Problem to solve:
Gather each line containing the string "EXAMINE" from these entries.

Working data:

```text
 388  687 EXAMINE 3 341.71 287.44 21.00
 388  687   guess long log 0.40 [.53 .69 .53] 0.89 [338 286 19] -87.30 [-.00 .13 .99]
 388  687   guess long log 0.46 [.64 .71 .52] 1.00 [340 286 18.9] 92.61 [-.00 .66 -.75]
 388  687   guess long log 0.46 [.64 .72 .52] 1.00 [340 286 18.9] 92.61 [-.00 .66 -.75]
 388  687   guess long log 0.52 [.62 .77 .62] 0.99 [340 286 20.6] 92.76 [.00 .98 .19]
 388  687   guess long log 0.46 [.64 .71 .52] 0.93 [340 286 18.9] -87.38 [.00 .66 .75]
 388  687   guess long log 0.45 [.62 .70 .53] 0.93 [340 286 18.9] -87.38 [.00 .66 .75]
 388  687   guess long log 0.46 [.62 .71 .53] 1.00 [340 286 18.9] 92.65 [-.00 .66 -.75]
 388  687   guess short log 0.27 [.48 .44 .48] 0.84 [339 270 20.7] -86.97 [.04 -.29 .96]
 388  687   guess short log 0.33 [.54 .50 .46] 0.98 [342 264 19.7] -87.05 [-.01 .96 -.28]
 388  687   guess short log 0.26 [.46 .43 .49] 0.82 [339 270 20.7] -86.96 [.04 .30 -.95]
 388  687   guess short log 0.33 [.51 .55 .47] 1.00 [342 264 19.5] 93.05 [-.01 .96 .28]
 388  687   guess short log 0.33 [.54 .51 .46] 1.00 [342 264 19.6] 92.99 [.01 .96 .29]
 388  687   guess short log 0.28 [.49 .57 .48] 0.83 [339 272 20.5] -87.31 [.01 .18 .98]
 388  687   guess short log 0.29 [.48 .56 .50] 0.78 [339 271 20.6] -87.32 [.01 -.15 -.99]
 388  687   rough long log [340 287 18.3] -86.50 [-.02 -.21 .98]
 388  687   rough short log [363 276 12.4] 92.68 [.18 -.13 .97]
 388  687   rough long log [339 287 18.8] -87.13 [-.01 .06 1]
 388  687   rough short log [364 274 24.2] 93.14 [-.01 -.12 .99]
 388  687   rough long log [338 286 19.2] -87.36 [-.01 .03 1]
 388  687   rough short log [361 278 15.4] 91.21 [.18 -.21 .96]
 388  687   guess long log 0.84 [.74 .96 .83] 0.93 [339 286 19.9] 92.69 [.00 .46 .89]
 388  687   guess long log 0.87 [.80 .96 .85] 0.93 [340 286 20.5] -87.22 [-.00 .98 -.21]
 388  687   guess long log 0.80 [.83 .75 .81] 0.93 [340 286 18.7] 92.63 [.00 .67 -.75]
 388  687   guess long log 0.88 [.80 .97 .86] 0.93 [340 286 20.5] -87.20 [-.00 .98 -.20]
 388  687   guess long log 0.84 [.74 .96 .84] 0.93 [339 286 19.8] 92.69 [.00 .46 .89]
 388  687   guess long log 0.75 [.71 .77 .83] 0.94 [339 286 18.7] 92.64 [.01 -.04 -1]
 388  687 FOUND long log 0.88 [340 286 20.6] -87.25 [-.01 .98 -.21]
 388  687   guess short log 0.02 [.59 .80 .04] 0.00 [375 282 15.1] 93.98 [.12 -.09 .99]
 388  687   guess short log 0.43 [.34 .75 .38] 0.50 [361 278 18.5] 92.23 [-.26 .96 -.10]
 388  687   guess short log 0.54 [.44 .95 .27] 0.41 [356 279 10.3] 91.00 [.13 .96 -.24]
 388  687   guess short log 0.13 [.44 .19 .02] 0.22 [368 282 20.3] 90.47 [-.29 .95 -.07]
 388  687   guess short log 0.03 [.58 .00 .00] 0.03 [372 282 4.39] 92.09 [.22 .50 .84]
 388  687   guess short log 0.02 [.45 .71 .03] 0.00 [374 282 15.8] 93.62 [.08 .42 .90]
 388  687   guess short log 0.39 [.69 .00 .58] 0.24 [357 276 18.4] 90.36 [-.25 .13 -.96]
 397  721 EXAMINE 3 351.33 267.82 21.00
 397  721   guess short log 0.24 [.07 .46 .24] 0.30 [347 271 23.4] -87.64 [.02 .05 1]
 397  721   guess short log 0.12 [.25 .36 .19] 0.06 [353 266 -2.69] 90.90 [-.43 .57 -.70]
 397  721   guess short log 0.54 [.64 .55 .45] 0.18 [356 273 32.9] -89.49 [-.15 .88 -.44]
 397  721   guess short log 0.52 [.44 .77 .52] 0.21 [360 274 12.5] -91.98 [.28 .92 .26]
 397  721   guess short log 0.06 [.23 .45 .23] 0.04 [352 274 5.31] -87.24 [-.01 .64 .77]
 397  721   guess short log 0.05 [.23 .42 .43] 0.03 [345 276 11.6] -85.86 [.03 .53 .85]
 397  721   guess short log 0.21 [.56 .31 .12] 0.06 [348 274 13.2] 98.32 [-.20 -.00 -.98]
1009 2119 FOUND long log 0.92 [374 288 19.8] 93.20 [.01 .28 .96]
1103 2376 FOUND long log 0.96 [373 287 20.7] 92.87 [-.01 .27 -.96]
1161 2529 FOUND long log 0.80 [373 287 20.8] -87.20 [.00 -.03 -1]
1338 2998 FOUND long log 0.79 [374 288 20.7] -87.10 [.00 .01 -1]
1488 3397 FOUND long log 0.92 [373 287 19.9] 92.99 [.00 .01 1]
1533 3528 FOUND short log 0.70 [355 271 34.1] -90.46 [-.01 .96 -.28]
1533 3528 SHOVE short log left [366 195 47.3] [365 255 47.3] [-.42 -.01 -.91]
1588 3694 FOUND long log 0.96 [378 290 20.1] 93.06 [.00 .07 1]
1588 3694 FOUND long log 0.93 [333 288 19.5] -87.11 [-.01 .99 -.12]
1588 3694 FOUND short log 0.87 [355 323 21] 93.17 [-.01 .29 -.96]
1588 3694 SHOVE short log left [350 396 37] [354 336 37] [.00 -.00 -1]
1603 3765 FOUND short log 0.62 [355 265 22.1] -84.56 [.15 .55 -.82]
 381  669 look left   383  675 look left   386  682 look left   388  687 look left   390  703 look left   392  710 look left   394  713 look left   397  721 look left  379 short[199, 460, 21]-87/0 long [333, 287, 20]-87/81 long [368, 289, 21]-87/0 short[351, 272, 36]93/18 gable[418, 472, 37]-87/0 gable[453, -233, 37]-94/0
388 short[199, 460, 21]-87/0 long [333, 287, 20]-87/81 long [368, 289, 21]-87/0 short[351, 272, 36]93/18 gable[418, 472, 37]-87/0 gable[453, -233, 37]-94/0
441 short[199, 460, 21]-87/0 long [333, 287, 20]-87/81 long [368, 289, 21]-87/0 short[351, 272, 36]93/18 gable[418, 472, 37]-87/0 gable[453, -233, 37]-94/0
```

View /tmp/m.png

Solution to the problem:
 388  687 EXAMINE 3 341.71 287.44 21.00
 397  721 EXAMINE 3 351.33 267.82 21.00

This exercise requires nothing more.